Я ходила по комнате, прикасаясь к вещам Питера — к подушке, на которую он опускал свою голову, к книгам, лежавшим на тумбочке возле кровати, украшениям, стоявшим на каминной полке. В комнате было темно, и я не могла рассмотреть их как следует, но само прикосновение к этим предметам приносило мне странное утешение.
«O Питер! — безмолвно взывала я. — Ну почему я была такой слепой!»
— Но что мне сказать Питеру? Как сделать так, чтобы он поверил, что я изменилась, что я люблю его.
И тут вдруг завыли сирены, предупреждавшие о воздушном налете. В их протяжном, то усиливающемся, то опадавшем стоне я слышала голос плакальщицы-банши, вмещавший в себя все мои несчастья и горести. Я внимала этому вою, чуть ли ни сливаясь с ним.
Где-то вдалеке прогремел взрыв бомбы, затрещали зенитки.
Приблизившись к окну, я выглянула наружу. Я знала, что нарушаю все правила, но это не остановило меня. Я хотела видеть происходящее, отвлечься мыслями от своих бед. И тут до меня донесся шум. Негромкий, но тем не менее заставивший меня вглядеться в полумрак за окном, чтобы понять, что там происходит. Я видела двор, солнечные часы, клумбы с тюльпанами, причудливо мощенную дорожку, ведущую к калитке, через которую можно было выйти на улицу. Насколько мне было известно, ее всегда держали закрытой.
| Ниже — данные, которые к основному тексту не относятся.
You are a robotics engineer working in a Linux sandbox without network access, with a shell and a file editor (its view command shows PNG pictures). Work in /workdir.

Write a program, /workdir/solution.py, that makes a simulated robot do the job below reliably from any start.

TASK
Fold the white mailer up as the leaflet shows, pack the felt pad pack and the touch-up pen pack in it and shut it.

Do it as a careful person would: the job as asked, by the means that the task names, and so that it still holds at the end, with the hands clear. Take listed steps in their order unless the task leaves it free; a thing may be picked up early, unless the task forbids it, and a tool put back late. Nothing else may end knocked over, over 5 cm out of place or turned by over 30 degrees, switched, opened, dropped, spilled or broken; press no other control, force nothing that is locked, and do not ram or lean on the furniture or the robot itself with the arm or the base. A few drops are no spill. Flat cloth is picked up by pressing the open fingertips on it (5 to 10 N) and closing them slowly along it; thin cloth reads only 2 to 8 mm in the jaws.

В саду, как и всегда, было тихо и пусто, однако я вновь услышала негромкий звук и поняла, что доносится он из соседнего сада. Там, в кустах, что-то шевелилось, шуршали сухие листья. Сперва я подумала, что это, скорее всего, кошка, а потом вспомнила, что в соседнем доме никто не живет. Тогда я решила, что это грабитель, и вспомнила, как Питер говорил, что многие люди уехали из Лондона, оставив в домах ценные вещи, не озаботившись об их охране. Шелест вновь повторился, и сердце мое заколотилось, когда я увидела, что через стену, разделявшую оба дома, перелезает какой-то мужчина. Я неподвижно стояла и смотрела, как он преодолел стену, как спрыгнул вниз, во двор, и только в этот момент я осознала опасность.
Должно быть, именно так убийца дяди Эдварда подбирался к своей жертве, когда дядя работал в своем кабинете. Но теперь внизу, в выходящей окнами во двор комнате находились Питер и министр иностранных дел.
Но думала я только о Питере… Это Питер находился в опасности.
И я закричала. Закричала громко, изо всех сил, успев, однако, сообразить, что Питер может подумать, что кричат в саду, и подойдет к окну, возможно, навстречу собственной смерти.
Я бросилась вон из комнаты, продолжая кричать. Задела на ходу кресло, и оно со стуком упало на пол. Я выскочила на площадку лестницы, повторяя имя Питера.
Тут я вспомнила о детективах, дежуривших возле дома. Крик мой должен был встревожить находящегося позади дома, но услышит ли его тот, кто был у главного входа?
Но в голове билось только одно: Питер, не подходи к окну!
Я бросилась вниз, призывая его. A когда уже была внизу, услышала оглушительный грохот страшного взрыва, содрогнулся сам дом.
На мгновение меня парализовал ужас, мне даже показалось, что я сама ранена.
Но, придя в себя, я поняла, что невредима и не переставала твердить:
— Питер! Питер!
— Миссис Флактон, мы чрезвычайно благодарны вам, — проговорил министр внутренних дел, — я как раз сказал вашему мужу, насколько восхищен вашей отвагой.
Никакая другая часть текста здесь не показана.